MARCIN CZERNIAWSKIによるPixabayからの画像

※アイキャッチ画像は「MARCIN CZERNIAWSKIによるPixabayからの画像」

City of Valletta ( Malta ) OUV(i)(vi)

1980年世界遺産登録

■聖ヨハネ騎士団、最後の砦

マルタ共和国の首都であるヴァレッタ市街は、突き出た半島のように城壁で囲まれた内部が世界遺産に登録されています。マルタ島は、歴史上軍事面で重要な場所でした。

11世紀以降、イスラムとキリストの対立は激しさを増し、キリスト教徒によるイスラムからの国土奪還(レコンキスタ)のため、十字軍が結成され、中世ヨーロッパでは複数の騎士団が造られてきました。特にテンプル騎士団、ドイツ騎士団と共に、聖ヨハネ騎士団は中世ヨーロッパの三大騎士修道会の1つに数えられます。

聖ヨハネ騎士団は地中海沿岸を主な活動の場としていたようですが、12世紀にエルサレムが陥落してからは退路とともに拠点を移し、キプロス島⇒ロドス島⇒そしてマルタ島と移り、その度にロドス騎士団、マルタ騎士団とも呼称されるようになっていきます。
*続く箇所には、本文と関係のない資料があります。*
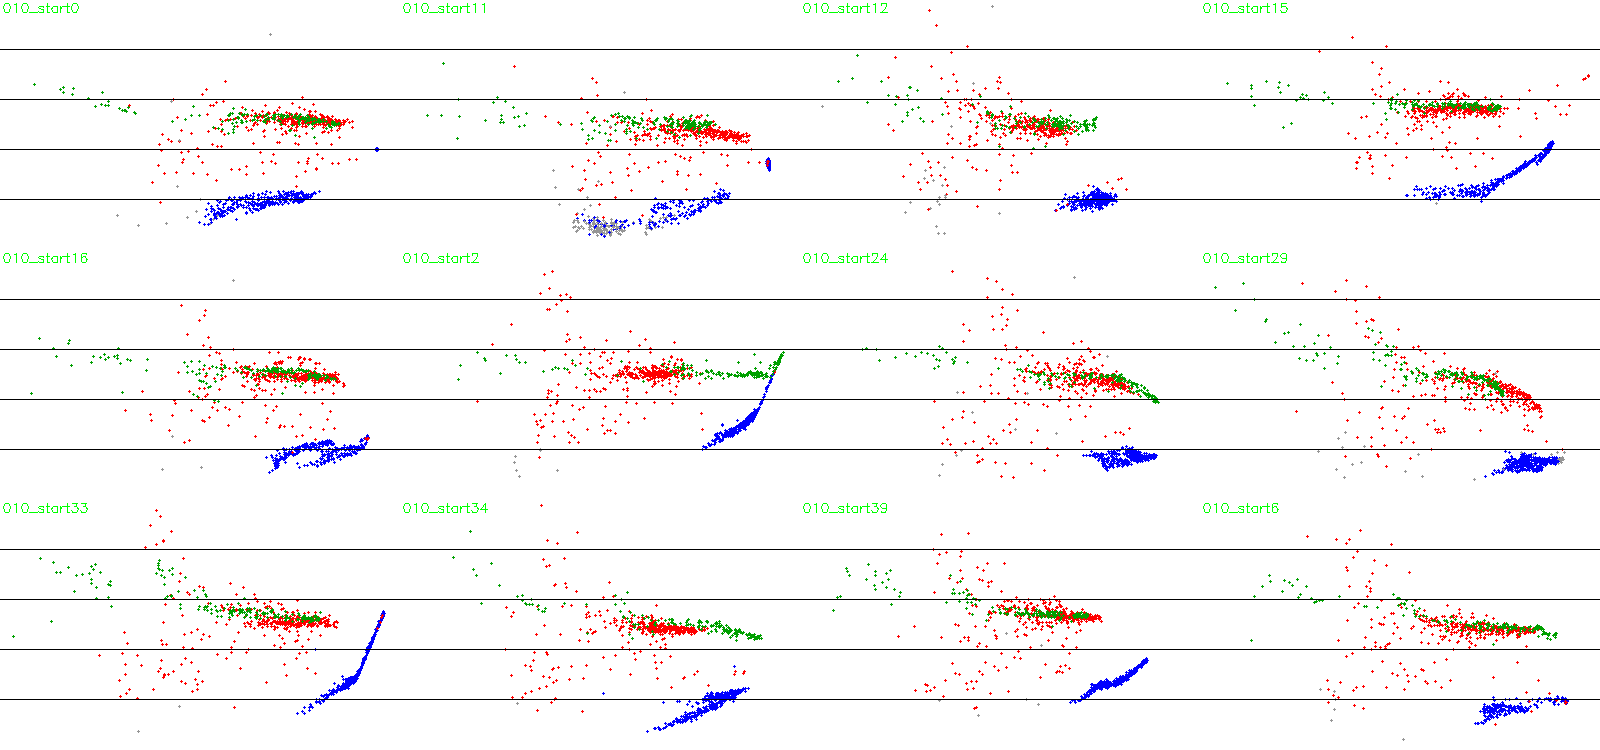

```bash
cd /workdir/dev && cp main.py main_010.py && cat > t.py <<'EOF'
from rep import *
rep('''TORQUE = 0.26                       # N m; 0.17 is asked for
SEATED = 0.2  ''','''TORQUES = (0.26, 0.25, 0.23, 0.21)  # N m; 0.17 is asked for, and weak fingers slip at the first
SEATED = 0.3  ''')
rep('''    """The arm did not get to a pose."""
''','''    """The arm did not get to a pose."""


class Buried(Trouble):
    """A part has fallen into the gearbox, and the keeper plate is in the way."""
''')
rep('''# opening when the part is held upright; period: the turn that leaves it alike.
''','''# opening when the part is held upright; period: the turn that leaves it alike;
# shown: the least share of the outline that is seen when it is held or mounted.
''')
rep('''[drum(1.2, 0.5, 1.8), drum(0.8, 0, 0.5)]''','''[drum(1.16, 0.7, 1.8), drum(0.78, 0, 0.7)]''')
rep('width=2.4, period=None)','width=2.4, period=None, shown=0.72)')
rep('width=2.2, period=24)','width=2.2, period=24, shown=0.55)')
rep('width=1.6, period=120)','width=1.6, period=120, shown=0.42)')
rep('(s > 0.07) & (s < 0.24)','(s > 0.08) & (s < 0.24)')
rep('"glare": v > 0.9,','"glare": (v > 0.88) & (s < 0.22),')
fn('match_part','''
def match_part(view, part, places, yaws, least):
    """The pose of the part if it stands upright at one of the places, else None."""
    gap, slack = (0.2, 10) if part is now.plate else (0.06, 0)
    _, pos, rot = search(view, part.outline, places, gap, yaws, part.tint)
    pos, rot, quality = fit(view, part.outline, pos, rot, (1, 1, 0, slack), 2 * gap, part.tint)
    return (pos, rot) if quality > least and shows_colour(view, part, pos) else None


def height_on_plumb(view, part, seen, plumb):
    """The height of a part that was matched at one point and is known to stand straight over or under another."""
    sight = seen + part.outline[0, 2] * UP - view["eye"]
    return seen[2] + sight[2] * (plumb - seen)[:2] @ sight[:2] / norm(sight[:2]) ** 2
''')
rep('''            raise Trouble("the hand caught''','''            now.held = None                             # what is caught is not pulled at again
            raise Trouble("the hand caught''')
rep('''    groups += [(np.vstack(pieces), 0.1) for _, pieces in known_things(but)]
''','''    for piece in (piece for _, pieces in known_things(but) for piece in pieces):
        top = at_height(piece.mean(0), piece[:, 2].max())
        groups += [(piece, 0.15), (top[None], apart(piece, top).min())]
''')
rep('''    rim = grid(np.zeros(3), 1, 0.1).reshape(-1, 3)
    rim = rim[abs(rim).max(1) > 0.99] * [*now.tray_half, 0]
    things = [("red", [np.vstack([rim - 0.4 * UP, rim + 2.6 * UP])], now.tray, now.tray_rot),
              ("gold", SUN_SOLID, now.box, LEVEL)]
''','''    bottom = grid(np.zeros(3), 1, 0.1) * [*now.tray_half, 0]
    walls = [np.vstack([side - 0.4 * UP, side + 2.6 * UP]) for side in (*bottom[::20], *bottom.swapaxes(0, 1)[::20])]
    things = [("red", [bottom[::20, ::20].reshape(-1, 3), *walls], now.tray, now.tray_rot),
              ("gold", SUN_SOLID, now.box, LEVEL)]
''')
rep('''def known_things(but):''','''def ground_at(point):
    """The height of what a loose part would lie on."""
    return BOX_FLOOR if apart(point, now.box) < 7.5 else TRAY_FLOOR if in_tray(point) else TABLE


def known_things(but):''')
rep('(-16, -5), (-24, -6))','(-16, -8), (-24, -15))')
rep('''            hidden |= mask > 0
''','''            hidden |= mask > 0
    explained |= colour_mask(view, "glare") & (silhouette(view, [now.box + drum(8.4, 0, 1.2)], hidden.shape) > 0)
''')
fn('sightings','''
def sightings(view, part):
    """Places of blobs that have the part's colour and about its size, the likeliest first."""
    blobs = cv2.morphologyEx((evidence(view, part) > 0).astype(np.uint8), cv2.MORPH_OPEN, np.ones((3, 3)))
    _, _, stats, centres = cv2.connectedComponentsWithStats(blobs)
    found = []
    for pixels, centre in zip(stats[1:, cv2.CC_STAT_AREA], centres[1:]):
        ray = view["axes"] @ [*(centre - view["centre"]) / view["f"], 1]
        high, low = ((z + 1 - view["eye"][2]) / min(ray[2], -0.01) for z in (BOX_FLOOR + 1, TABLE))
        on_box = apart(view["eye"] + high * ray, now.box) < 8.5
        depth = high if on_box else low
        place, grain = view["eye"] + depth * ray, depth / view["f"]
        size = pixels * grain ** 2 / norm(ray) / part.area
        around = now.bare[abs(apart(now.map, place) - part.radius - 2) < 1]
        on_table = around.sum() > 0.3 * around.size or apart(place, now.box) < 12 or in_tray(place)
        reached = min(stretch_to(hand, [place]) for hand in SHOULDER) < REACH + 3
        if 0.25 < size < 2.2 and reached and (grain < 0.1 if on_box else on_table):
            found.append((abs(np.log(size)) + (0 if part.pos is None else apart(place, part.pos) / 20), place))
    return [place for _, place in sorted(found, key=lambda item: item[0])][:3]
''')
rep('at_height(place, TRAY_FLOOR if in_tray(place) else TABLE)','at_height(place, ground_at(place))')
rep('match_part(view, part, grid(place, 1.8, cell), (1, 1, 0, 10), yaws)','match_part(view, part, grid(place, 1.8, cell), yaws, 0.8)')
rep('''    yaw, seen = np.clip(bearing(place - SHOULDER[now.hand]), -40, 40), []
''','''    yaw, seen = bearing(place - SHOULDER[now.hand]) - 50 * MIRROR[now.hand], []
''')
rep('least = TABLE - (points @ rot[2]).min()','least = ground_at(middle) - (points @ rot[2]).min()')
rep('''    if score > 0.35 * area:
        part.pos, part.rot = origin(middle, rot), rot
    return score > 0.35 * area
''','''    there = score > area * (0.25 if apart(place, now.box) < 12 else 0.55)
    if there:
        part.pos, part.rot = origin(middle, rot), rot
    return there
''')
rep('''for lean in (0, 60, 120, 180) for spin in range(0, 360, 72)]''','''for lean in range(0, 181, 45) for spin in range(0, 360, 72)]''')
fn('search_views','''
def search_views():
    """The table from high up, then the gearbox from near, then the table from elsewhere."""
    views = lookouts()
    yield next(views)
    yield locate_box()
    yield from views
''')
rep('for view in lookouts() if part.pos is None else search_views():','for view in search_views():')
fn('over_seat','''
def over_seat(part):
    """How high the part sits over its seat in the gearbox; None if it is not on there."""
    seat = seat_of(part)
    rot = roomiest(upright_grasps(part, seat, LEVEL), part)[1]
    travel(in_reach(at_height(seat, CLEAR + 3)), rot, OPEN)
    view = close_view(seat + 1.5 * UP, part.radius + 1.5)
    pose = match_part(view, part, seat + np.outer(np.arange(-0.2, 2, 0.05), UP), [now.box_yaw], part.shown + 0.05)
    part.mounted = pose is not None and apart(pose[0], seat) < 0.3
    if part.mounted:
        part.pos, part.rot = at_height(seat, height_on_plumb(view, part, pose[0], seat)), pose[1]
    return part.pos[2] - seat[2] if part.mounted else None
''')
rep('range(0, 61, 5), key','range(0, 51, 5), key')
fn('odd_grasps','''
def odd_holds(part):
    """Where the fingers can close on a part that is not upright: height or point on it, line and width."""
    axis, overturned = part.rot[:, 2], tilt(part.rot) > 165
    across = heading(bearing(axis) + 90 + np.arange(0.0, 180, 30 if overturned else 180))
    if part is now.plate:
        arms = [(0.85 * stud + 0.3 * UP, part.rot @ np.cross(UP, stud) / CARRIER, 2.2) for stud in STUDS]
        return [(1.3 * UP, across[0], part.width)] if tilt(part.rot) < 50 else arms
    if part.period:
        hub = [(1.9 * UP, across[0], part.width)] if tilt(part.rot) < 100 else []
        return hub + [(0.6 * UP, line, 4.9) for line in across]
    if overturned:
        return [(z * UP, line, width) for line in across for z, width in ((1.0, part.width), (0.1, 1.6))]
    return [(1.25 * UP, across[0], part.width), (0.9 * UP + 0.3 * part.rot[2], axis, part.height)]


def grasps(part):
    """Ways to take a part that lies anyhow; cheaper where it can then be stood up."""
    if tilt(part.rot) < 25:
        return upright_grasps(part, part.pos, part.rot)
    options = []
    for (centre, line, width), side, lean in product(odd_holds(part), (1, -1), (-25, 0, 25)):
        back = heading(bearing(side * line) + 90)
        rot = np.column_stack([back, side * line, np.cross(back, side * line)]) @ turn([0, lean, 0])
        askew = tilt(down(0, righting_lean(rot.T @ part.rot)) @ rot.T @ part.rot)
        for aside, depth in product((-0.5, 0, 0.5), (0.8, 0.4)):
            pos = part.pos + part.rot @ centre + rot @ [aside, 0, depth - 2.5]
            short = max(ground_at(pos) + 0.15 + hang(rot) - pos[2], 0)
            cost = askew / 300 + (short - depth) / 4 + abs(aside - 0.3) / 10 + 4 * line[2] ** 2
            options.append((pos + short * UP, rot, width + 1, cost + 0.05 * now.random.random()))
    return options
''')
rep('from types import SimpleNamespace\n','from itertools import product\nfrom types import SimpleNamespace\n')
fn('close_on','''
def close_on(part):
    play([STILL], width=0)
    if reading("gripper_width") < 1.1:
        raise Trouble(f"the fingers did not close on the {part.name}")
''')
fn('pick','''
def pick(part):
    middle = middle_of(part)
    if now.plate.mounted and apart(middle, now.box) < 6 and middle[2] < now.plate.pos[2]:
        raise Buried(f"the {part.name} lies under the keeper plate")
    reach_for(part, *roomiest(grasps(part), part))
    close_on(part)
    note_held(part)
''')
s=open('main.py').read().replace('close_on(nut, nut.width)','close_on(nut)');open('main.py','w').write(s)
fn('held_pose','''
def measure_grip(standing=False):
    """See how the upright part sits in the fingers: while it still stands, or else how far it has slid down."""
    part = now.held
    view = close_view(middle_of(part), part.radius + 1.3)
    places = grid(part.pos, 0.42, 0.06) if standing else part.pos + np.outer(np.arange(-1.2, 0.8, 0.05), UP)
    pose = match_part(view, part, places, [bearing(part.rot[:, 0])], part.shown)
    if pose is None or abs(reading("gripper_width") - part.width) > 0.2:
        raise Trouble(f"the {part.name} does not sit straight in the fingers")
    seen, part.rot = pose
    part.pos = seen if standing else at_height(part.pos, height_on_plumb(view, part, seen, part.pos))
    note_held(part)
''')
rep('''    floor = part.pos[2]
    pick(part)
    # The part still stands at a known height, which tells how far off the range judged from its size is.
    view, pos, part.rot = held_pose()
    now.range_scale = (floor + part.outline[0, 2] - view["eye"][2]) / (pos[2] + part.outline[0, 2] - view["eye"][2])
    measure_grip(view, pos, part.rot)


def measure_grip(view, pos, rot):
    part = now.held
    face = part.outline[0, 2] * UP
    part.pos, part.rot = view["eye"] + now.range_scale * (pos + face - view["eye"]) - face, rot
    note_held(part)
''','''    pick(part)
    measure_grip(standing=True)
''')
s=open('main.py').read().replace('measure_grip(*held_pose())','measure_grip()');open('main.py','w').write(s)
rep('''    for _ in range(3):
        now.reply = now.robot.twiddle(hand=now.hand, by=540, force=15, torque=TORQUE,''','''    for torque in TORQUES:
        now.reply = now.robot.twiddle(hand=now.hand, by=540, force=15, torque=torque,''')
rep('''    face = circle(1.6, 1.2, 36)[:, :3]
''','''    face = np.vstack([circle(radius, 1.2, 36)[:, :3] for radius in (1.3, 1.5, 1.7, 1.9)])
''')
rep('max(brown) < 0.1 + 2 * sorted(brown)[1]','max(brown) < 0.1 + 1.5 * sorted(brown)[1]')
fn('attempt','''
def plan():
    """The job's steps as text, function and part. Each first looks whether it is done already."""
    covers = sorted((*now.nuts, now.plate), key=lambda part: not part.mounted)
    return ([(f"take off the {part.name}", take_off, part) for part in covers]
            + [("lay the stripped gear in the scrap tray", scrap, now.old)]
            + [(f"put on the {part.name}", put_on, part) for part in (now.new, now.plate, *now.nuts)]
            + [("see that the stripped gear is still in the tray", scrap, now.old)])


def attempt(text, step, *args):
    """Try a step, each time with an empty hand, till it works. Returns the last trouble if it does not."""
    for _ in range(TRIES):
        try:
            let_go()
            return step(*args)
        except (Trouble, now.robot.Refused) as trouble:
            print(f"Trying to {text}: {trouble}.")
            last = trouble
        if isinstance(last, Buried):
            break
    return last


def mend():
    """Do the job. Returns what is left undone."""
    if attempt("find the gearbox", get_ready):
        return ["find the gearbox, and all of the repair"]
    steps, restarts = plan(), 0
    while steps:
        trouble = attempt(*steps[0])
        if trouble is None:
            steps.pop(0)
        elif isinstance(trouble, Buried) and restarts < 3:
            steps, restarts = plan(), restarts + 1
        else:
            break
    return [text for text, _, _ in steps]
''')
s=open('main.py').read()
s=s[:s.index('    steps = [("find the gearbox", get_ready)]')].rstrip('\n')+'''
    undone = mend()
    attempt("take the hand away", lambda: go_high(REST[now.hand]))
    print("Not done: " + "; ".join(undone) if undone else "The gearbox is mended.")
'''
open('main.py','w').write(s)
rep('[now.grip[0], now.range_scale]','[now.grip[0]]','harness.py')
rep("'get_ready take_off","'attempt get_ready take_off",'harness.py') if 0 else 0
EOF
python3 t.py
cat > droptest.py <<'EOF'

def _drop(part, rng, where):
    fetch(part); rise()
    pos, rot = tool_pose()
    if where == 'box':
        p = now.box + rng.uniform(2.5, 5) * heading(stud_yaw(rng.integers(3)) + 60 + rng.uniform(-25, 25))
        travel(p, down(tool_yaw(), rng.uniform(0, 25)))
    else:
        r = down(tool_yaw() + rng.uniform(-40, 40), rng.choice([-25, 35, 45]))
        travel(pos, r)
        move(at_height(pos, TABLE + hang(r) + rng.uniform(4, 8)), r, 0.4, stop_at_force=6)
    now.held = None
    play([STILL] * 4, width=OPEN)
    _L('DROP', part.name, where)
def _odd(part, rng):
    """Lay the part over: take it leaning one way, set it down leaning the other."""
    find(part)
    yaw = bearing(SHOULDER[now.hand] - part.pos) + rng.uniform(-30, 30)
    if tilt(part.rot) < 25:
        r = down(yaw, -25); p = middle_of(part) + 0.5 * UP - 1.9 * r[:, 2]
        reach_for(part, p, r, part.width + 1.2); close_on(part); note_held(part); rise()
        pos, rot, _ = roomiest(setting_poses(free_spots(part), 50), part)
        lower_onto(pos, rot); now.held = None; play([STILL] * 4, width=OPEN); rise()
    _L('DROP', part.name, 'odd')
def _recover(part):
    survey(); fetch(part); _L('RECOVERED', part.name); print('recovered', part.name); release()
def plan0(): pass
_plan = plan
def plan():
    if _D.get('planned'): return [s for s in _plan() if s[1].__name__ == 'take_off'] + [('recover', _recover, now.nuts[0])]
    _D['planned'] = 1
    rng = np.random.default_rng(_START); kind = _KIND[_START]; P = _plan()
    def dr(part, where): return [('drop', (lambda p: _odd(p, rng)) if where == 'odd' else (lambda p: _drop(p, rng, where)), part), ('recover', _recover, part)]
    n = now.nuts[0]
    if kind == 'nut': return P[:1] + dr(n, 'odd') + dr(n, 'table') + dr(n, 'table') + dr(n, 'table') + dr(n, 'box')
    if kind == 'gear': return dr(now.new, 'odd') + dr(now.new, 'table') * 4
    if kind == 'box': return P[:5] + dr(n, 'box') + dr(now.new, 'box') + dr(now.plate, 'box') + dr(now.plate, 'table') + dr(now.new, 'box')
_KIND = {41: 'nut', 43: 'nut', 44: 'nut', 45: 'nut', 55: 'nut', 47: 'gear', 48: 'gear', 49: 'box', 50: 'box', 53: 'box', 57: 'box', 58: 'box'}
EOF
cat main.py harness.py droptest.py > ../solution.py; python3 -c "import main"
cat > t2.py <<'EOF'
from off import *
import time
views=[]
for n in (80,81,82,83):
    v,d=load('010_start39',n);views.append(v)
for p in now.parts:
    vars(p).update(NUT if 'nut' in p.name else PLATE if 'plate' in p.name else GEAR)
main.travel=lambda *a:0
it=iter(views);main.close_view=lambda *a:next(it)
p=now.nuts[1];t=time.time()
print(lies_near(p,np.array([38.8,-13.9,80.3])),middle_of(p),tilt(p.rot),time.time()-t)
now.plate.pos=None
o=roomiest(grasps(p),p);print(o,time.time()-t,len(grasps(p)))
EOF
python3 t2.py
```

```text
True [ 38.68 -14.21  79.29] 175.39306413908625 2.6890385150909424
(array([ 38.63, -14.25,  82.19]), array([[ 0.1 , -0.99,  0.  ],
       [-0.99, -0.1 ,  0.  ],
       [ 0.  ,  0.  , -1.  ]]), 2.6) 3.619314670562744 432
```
ここマルタでは15世紀にオスマン朝の攻撃を受けるものの撃退に成功し、その栄誉をたたえられた騎士団長の名前から「ヴァレッタ」と町が命名されたそうです。その後は時代と共に騎士団の重要性は薄れていき、18世紀にはナポレオンによる支配を受け、実質聖ヨハネ騎士団の最後の砦となります。

■マルタの石灰岩で造られた街

photosforyouによるPixabayからの画像 ハチミツ色の街

聖ヨハネ騎士団による防衛のため、ヴァレッタの半島部分は50mの堀で本島と分断され、完全に孤立化した要塞となっています。

当然小さな街に川もなく、水は地下に貯水槽をつくり、家の屋根には雨水を溜めるような工夫をしています。

こうした街の壁や大地はマルタ島の石灰岩を建材にしており、それがハチミツ色をしていることから、イギリスの世界遺産「バース旧市街」のように街全体が美しい景観を保存しています。

<聖ヨハネ大聖堂>

Waldo MiguezによるPixabayからの画像

1577年、騎士団が聖ヨハネを称えるために建てた大聖堂で、写真のように騎士の出身地の言語別に8つのグループそれぞれの礼拝堂があり、正面に主祭壇が見えます。また、会堂の床は騎士たちの墓があり、まさに騎士団のために築かれた聖堂です。

その他、「騎士団長の宮殿」や騎士団宿舎、大学など当時の面影を伝える建造物が多く残されています。